The area of research WON X is a significant oil field in Egypt's North Western Desert, located between 28° 57' 0" N and 28° 59' 0" N and 30° 53' 0" E and 30° 56' 0" E. The WON X Field is an important oil field in the north of Egyptian Western Desert (Figure 1). It is located east of the Qarun oil field and south of the Gindi basin. The West Beni Suef basin (WON) is one of the most promising places to search for oil and gas in Egypt's Western Desert [1]. It was added to the country's long-term hydrocarbon exploration strategy relatively lately.

Figure 1: Location map of WON X oil field in the Beni Suef basin (modified from Google Earth).

Geologic settings

The stratigraphic review of the northern part of the Western Desert (Beni Suef basin area) shows a sedimentary succession from recent to Pre-Lower Cretaceous and basement (Table 1). It consists of alternating depositional cycles of clastics and carbonates [2,3]. The Upper Cretaceous section is divided into three rock units, which are from bottom to top: Bahariya, Abu Roash and Khoman formations. The Miocene or recent age of the homogeneous "Clastic Deposits (ancestor Nil Valley) They were deposited by the former Nile River and are composed of sand, silt, shale, and reworked limestone. This would have a negative effect on imaging of the seismic data.

Age			Formation		Lithiology	Source	Reservoir
Miocene or recent			undifferentiated classic deposits
Creataceous	Upper	Camp maest	khoman
		Turonian	Abo Roash	A
				B
				C
				D
				E
		Cenomanian		F
				G
			U Bahariya
			L Bahariya
	Lower	Aldian	Upper kharita
			Lower kharita
Pre-cambrian			Basement

Table 1: Stratigraphic column of WON-X field.

The origin of Beni Suef basin is a more obvious explanation for the change in basin orientations during the Jurassic and Cretaceous periods. NE-SW oriented Jurassic basins are related in time and space to the opening of the Neo Tethys Ocean [1,4], whereas WNW-ESE to NW-SE oriented Cretaceous rifts are similar in age and orientation to rift basins in west and central Africa, Sudan, and Libya (Sirt Basin) during the opening of the Atlantic Ocean during Africa's break-up during the Early Cretaceous break [5,6]. With the exception that the basin is controlled by the Aptian/ Albian NE-SW extension movement, Zahran, et al. [7], pointed out that the Beni Suef basin is very similar to that of the northern areas of the Western Desert (Figure 2). As a result of this movement, the Albian Kharita Sediments were deposited directly on the Egyptian Basement Complex's crystalline rocks [8,9].

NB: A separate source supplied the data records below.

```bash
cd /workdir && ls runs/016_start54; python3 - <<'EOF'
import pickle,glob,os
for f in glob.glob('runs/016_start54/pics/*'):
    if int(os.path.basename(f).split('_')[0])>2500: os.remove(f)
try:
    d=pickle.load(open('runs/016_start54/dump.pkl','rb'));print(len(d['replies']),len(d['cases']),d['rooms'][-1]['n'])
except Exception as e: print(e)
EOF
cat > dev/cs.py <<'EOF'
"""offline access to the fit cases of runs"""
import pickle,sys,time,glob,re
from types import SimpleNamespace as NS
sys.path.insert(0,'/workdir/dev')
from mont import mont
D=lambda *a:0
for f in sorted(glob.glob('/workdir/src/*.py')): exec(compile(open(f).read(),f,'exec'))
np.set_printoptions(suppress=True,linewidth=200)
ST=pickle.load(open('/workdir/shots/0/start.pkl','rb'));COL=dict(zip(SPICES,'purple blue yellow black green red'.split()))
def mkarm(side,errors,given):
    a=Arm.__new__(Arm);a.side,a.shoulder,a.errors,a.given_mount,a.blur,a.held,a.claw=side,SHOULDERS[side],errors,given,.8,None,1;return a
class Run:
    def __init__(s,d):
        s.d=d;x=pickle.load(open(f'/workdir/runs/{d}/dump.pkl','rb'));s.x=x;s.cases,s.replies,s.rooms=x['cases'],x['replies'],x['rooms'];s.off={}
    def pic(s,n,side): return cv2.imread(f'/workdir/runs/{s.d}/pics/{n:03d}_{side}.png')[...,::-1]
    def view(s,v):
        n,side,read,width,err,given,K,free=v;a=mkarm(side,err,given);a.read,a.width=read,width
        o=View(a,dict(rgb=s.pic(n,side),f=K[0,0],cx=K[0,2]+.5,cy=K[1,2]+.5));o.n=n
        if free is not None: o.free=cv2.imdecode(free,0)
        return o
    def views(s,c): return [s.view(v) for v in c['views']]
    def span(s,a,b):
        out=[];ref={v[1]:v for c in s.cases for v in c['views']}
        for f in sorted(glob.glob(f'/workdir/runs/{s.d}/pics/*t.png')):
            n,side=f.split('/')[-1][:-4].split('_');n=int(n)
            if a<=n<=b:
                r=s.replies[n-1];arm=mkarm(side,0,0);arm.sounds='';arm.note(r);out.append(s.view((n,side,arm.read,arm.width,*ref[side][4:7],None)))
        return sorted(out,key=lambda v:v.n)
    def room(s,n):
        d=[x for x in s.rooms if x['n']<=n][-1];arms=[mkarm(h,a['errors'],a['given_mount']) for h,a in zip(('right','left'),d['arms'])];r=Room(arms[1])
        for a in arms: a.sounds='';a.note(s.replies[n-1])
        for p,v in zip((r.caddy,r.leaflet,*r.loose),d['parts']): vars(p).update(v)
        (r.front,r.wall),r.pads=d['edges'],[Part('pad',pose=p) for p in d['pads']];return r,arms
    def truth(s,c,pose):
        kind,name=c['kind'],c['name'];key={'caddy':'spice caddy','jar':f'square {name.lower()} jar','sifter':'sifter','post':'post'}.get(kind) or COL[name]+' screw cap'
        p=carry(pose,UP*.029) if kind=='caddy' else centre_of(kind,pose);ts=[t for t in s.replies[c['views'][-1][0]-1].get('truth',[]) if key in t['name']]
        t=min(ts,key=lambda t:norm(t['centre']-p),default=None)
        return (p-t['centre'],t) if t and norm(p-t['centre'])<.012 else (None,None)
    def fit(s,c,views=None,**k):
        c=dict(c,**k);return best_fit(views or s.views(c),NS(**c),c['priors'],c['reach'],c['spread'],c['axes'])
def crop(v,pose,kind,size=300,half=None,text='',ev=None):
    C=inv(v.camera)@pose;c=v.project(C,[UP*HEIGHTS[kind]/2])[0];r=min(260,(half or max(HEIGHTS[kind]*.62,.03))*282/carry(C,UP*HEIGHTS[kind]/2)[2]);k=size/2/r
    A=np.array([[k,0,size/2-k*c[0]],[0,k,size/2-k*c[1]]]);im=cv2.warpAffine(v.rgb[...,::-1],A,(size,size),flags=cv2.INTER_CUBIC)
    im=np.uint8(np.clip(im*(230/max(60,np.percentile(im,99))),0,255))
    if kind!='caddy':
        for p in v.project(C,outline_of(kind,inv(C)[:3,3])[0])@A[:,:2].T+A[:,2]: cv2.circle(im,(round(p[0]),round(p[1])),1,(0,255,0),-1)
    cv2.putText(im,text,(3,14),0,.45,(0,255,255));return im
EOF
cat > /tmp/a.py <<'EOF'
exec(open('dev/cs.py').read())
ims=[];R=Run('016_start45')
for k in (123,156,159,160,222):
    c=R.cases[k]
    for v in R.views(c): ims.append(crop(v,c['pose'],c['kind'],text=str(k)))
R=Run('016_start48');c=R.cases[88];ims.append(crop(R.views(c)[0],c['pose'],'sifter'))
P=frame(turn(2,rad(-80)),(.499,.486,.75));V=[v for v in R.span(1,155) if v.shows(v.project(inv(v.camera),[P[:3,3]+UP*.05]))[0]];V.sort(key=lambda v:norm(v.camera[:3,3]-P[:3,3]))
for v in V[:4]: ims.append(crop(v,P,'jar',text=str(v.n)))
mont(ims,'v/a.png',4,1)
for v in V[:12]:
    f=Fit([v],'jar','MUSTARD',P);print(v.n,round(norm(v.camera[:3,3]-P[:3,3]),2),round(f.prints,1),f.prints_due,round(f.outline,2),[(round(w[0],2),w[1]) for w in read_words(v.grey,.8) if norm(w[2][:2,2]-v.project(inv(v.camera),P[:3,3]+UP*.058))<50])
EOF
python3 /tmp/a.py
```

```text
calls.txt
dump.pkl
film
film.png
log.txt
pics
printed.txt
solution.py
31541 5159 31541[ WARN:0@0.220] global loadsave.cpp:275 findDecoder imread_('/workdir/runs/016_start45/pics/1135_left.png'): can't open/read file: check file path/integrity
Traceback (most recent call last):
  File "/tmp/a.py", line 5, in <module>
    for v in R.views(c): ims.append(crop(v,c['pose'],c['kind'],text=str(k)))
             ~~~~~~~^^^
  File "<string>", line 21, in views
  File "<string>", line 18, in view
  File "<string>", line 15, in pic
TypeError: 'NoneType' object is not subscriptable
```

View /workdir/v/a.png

Figure 2: Simplified tectonic map showing the main basins in the north Western Desert. Note: Jurassic fault, Cretaceous fault, Plateau scarp, Cretaceous basin, Jurassic basin, basement exposures

Materials and Methods

There are thirty 3D seismic lines (15 cross-lines and 15 in-lines) and a complete set of well logs for five wells available for this study. Regarding the Seismic interpretation, there are two interpretation modules: Horizon interpretation, which is performed on the horizons of interest, and Fault interpretation for the section of interest; these seismic interpretations then are utilized for mapping surfaces. Using Interactive Petrophysics software, determine the petrophysical properties of the Abu Roash G reservoir (shale volume, net pay thickness, porosity, water saturation, and hydrocarbon saturation) and create a separation between shelf mud and intertidal channel for the Abu Roash G reservoir.

As a result of the analysis of the well data, the depositional environment for the upper Abu Roash "G" member reservoir is tidal mixed flat, which means that there is a significant heterogeneity in the reservoir. Therefore, it is a demand to integrate seismic and geological data to determine the changes in the Cretaceous reservoir.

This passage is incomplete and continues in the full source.